> but I'm definitely an outlier for that

You are not. I prefer the same and that's how my product works right now. My HTTP API is Vert.x-only with futures. My particular use case is thousands of devices sending small packages to the API in undefined periods of time or in bursts, so I find Vert.x event-loop performance quite a good match for my use case. In fact it has been very positive given customer feedback thusfar.

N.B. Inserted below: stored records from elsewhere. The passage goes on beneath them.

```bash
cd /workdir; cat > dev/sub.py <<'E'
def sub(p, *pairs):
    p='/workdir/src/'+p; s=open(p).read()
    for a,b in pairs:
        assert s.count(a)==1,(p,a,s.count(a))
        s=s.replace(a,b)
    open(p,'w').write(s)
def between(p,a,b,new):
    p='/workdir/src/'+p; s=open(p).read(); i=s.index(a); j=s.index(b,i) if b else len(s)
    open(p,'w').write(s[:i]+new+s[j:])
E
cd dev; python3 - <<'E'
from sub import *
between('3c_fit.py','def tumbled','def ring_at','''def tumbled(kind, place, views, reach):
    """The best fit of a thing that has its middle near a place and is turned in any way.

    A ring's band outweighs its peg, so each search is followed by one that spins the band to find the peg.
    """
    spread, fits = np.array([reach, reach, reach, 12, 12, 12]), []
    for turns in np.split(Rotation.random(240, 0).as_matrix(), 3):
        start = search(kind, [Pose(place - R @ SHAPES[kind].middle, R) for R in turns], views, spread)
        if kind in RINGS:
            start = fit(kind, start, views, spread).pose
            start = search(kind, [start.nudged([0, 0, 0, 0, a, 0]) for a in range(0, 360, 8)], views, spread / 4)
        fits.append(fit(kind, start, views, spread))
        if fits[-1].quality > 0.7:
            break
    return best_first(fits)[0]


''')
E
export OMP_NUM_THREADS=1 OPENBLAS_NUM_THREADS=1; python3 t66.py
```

Background tasks in my app are processed in a different module, which uses plain old ScheduledExecutorService-based thread pool to poll. The tasks are visible in the UI as well. I still haven't switched to VTs, because I don't know what load-implications that may have on the database pool. The JEP writes `Do not pool virtual threads` [0]. I assume if a db connection is not available in the pool, the VT will get parked, but I feel this isn't quite what a background scheduler should look like, e.g., hundreds of "in-process" tasks blocked while waiting for db connection to free up. Testing is on my todo list for some time now.

The JEP doesn't mention epoll, but there is a write up about that on github: `On Linux the poller uses epoll, and on Windows wepoll (which provides an epoll-like API on the Ancillary Function Driver for Winsock)` [1]

0 - https://openjdk.org/jeps/444#Do-not-pool-virtual-threads

1 - https://gist.github.com/ChrisHegarty/0689ae92a01b4311bc8939f...

Glad I'm not alone! I find having the actual asynchrony itself as an object I can play with to allow for for some nice fine-grained concurrency and allows me to be very explicit about when blocking happens.

It makes sense that they would use epoll under the covers; I would have been surprised if they weren't using epoll or io_uring/kqueue.